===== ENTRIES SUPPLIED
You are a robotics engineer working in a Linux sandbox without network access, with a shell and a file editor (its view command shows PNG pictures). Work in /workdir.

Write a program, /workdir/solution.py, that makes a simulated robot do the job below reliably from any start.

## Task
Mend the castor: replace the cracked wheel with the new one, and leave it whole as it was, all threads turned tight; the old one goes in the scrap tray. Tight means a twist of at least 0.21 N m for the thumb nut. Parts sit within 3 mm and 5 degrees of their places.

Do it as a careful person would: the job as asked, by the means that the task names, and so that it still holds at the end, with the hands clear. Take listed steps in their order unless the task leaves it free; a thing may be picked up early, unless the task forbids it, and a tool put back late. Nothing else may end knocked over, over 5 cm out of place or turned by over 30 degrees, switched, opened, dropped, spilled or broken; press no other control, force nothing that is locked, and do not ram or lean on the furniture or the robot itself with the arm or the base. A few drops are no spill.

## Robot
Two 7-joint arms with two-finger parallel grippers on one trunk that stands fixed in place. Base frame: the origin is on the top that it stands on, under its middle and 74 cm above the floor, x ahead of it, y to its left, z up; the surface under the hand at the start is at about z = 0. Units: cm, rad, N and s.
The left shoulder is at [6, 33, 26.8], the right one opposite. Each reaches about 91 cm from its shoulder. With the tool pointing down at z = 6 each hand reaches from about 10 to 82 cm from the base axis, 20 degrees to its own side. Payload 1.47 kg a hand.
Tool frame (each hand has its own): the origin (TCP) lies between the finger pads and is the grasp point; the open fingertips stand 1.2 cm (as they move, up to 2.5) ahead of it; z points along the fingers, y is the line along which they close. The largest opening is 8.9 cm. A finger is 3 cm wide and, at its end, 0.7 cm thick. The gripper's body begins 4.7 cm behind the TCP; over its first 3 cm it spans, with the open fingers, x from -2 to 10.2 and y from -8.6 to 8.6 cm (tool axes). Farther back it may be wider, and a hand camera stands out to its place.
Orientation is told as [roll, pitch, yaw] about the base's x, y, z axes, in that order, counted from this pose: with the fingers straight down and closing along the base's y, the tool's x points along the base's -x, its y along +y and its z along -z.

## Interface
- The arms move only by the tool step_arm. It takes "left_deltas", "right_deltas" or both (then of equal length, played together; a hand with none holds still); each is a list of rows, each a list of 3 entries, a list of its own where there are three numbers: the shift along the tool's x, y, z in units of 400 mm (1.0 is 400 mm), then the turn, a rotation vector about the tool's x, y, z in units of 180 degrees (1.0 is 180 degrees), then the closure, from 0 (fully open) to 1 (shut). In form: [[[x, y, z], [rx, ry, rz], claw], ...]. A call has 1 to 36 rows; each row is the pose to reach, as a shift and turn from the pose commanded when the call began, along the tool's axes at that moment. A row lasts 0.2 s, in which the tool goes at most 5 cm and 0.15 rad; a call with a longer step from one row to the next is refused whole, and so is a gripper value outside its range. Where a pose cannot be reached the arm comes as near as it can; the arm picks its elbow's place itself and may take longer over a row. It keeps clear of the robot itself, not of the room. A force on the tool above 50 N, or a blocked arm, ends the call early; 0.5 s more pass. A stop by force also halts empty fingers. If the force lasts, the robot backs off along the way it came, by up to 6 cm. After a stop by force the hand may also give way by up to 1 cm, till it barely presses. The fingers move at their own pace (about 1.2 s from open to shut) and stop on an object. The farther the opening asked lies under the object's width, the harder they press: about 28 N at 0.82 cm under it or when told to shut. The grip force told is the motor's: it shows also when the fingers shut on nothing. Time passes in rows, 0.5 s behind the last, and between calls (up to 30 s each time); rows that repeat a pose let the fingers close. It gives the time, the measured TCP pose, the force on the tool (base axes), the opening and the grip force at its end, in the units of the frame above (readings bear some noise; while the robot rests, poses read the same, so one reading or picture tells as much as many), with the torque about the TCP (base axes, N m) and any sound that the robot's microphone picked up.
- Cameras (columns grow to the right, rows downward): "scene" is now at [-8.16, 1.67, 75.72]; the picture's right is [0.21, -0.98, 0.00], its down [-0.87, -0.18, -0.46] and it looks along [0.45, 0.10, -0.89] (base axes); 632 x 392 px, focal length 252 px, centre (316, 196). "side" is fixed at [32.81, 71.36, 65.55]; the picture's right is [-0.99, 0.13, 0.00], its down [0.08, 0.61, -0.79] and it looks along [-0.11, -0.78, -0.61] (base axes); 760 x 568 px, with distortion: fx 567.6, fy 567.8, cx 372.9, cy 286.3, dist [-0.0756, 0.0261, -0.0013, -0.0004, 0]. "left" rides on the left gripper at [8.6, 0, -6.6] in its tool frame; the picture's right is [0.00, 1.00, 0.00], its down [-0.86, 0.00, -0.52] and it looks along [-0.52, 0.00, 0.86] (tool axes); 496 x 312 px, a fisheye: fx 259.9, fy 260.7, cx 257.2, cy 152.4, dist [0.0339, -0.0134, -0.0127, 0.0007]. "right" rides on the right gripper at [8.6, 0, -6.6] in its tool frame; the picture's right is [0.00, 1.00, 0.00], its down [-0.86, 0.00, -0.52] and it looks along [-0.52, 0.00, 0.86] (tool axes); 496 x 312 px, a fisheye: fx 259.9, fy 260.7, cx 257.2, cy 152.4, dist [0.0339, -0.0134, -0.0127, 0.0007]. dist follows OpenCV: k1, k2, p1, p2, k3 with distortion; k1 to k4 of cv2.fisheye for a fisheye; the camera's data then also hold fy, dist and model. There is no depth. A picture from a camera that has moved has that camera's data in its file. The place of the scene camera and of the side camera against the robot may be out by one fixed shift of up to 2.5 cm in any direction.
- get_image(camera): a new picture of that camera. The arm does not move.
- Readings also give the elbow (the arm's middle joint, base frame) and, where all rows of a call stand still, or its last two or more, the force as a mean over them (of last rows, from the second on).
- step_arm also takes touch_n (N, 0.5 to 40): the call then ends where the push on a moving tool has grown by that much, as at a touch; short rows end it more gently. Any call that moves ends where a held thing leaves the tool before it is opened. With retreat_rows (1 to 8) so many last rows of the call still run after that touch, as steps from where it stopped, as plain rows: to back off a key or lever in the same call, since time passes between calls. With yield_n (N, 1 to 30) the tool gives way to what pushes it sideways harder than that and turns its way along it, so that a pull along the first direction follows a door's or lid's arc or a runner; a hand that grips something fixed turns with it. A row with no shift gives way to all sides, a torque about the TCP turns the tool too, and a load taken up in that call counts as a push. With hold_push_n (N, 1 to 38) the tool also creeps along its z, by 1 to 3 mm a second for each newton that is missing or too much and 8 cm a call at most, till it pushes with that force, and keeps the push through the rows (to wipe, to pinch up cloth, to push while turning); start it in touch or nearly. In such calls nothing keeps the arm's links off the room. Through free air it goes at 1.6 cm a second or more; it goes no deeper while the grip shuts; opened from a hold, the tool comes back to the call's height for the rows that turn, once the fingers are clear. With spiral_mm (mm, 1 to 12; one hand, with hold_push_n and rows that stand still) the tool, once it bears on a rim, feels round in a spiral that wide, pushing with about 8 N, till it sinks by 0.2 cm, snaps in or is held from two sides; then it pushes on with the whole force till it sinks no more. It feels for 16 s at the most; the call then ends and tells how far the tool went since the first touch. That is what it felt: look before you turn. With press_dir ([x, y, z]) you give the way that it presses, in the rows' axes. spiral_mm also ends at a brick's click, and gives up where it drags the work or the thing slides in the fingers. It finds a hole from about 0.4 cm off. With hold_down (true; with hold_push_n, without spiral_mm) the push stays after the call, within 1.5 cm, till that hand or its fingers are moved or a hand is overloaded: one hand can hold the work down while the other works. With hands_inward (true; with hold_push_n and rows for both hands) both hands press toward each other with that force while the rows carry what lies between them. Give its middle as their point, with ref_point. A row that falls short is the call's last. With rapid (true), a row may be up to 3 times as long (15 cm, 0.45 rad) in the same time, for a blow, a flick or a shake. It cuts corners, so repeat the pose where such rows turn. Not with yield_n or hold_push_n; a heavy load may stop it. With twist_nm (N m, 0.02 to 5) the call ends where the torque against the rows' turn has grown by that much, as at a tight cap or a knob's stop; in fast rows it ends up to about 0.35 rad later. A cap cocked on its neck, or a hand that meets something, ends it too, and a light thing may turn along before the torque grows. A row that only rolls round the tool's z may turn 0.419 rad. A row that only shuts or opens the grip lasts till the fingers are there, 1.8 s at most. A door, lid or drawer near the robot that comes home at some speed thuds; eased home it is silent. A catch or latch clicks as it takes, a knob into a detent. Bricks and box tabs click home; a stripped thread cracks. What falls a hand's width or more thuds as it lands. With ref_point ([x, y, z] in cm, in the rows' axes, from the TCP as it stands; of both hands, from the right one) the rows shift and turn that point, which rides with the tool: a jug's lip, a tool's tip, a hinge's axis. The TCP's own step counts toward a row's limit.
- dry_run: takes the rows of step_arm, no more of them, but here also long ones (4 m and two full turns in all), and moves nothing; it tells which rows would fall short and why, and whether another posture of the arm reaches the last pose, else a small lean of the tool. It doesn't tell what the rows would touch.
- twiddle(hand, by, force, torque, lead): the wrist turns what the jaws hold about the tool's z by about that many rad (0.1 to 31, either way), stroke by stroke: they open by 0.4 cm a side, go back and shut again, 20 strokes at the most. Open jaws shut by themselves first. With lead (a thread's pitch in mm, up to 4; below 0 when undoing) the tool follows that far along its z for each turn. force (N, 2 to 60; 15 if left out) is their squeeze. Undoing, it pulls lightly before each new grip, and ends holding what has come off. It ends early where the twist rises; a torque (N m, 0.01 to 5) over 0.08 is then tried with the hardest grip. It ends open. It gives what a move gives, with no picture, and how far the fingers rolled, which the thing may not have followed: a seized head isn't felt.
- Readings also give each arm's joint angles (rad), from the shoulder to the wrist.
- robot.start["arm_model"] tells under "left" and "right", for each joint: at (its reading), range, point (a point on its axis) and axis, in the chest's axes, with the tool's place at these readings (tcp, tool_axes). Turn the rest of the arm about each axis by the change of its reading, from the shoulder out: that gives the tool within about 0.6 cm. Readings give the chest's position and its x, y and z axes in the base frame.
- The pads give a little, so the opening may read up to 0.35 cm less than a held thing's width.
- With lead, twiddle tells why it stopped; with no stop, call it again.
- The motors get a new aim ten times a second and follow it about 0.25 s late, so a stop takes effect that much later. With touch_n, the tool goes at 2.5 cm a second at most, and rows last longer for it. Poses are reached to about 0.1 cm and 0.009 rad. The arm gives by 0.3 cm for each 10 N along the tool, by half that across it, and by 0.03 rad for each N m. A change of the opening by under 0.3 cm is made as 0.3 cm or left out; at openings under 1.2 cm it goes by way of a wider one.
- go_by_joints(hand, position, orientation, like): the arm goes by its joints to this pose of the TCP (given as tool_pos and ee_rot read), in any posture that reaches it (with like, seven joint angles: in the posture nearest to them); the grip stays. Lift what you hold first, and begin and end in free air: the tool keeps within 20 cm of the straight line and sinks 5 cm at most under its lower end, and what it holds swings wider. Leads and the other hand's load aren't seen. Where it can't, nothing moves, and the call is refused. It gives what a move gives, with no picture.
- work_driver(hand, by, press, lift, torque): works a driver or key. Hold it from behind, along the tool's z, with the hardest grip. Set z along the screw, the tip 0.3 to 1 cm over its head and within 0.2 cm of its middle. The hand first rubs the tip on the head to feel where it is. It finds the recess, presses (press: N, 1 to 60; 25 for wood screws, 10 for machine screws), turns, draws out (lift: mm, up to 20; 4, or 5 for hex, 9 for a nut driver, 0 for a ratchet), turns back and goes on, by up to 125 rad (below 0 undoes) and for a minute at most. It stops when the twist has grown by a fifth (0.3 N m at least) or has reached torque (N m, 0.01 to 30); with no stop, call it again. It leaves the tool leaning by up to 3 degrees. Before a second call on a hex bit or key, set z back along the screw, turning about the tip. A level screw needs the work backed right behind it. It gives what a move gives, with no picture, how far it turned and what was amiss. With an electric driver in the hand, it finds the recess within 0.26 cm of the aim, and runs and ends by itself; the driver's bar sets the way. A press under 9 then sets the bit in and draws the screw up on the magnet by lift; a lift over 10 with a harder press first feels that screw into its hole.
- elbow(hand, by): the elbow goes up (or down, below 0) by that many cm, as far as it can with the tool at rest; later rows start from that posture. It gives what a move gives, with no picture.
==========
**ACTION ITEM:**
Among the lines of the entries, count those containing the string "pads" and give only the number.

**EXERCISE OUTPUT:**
2